38. The power strip assembly as claimed in claim 1, characterized in that, The power strip body includes a housing and a power supply module disposed inside the housing, and the housing is provided with a first power outlet; The power supply module includes a plug-in terminal and a safety door assembly. The safety door assembly includes a fixed base and a movable stop connected to the fixed base. The fixed base is connected to the housing and covers the first power outlet. The fixed base has a socket corresponding to the position of the plug-in terminal.
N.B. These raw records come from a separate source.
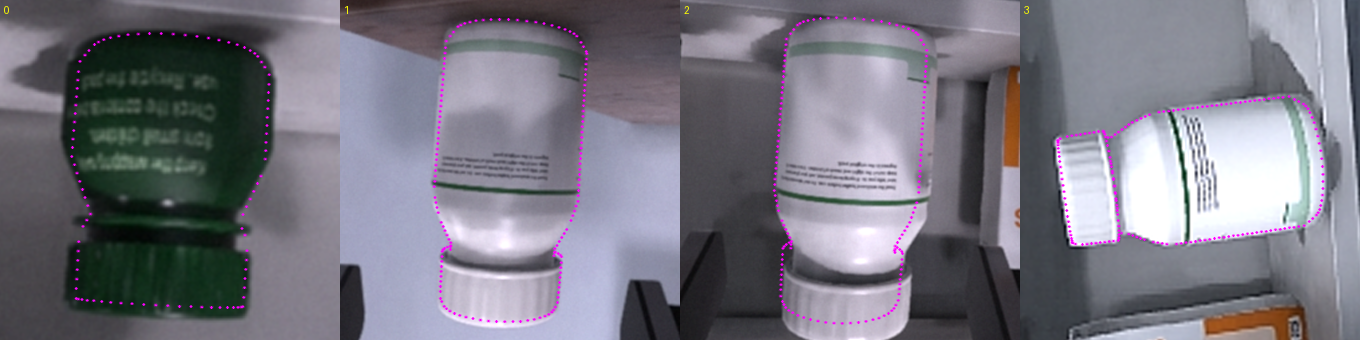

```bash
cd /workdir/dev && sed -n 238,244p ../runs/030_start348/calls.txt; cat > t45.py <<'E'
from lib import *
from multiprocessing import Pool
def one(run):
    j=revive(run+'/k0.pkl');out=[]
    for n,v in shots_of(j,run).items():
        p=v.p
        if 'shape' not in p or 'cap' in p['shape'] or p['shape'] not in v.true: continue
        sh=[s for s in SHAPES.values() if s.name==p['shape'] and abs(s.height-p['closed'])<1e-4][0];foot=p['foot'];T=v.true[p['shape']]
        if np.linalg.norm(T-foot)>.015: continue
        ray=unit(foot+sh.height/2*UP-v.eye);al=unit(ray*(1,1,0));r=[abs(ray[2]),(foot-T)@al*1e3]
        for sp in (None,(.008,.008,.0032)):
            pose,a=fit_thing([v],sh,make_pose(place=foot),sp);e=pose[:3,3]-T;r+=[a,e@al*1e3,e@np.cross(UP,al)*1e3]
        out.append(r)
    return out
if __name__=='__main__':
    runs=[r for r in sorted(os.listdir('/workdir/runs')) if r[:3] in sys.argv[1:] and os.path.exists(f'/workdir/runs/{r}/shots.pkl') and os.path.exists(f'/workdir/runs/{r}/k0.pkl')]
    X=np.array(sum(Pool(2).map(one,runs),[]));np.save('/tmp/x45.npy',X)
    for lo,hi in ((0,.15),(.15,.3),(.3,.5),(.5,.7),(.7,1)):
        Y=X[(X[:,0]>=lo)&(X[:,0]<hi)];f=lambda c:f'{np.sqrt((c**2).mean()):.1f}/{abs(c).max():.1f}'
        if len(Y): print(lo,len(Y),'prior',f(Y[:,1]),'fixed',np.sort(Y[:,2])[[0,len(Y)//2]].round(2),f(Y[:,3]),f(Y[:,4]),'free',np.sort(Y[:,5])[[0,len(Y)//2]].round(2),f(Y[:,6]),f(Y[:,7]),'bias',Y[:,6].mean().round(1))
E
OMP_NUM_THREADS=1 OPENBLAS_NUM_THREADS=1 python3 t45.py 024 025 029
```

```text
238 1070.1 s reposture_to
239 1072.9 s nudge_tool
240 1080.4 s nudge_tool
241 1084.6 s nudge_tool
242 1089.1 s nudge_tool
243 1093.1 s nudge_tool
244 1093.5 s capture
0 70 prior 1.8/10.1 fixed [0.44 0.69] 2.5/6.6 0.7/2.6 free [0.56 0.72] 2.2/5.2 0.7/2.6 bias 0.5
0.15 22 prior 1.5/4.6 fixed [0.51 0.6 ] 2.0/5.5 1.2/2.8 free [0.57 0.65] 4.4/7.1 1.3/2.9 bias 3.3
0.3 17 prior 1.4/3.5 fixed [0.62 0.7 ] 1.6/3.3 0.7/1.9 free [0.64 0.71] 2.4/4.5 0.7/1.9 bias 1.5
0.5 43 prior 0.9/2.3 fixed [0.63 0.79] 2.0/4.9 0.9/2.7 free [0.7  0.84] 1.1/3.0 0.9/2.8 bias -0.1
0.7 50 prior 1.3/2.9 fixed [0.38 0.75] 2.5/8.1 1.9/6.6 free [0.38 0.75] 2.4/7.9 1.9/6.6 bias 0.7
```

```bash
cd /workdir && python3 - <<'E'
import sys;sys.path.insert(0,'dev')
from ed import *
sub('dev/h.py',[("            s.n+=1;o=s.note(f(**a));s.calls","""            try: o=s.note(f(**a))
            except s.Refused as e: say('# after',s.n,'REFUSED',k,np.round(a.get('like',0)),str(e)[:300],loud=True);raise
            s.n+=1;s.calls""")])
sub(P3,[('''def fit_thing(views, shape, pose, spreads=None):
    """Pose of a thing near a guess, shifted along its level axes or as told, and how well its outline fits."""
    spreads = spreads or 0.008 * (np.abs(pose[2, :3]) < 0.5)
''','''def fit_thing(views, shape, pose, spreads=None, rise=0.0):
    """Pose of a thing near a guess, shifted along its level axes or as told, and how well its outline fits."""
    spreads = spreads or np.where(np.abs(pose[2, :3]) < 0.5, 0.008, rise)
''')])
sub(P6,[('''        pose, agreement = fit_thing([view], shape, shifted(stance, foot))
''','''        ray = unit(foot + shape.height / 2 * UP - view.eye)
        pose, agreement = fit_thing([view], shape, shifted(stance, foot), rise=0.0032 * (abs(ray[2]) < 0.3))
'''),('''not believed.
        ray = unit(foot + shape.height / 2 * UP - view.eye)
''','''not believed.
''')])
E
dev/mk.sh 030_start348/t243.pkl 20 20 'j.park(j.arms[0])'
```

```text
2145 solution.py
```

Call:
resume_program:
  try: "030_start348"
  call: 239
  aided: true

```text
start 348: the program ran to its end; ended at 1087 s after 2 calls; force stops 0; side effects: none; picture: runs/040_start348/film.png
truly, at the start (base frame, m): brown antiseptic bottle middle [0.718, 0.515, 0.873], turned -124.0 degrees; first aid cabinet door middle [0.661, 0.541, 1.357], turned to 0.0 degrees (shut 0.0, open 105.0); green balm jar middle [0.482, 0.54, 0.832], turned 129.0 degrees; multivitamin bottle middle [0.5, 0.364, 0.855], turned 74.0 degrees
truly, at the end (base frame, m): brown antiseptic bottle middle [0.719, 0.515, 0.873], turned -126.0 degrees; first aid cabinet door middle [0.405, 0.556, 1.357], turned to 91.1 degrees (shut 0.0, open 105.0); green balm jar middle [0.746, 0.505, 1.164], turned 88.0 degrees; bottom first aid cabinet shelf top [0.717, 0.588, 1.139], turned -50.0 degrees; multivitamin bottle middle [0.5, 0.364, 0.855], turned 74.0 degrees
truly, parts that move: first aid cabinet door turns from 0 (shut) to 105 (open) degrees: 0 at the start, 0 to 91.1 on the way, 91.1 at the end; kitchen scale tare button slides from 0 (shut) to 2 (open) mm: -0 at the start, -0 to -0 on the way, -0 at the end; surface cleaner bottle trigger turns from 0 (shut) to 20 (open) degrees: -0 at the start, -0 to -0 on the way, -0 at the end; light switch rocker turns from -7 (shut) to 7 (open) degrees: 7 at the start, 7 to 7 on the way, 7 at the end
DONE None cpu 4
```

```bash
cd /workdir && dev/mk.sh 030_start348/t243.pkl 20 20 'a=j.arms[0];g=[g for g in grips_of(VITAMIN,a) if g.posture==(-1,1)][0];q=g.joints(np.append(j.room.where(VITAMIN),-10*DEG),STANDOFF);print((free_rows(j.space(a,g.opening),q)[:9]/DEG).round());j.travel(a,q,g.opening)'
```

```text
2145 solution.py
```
The movable stop is connected to the side of the fixed base away from the plug-in terminal, and the movable stop is configured to be able to move relative to the fixed base to a blocking position that blocks the socket and to an open position that opens the socket.

39. The power strip assembly as claimed in claim 38, characterized in that, The fixed base is provided with a groove extending along the axis perpendicular to the socket, and the movable block is provided with a guide protrusion that extends into the groove so that the movable block can slide along the axis perpendicular to the socket to the blocked position and the open position, and the groove restricts the movable block from disengaging from the fixed base relative to the base along the axis of the socket.

40. The power strip assembly as claimed in claim 1, characterized in that, The power strip body includes a housing and a power supply module disposed within the housing; the power strip assembly also includes a power supply wire, which includes a power supply plug and a power supply conductor, one end of which is electrically connected to the power supply plug and the other end of which passes through the housing and is electrically connected to the power supply module; or, The power strip body includes a housing and a power supply module disposed within the housing; the housing has a power outlet, and the power supply module has a power terminal opposite to the power outlet; the power strip assembly also includes a power supply wire, which includes a power plug, a power lead wire, and a power plug, one end of the power lead wire being electrically connected to the power plug and the other end being electrically connected to the power plug, and the power plug being detachably inserted through the power outlet and electrically connected to the power terminal to supply power to the power supply module; or, The power strip body includes a first outer shell and a first power supply module disposed within the first outer shell. The base includes a second outer shell and a second power supply module disposed within the second outer shell. The first power supply module has a first conductive terminal passing through the first outer shell, and the second power supply module has a second conductive terminal passing through the second outer shell. The power strip assembly is configured such that the first conductive terminal and the second conductive terminal are detachably electrically connected after the power strip body is connected to the base. The power strip assembly also includes a power supply wire, which includes a power supply plug and a power supply conductor. One end of the power supply conductor is electrically connected to the power supply plug, and the other end passes through the second outer shell and is electrically connected to the second power supply module, so that the power supply wire supplies power to the first power supply module through the second power supply module.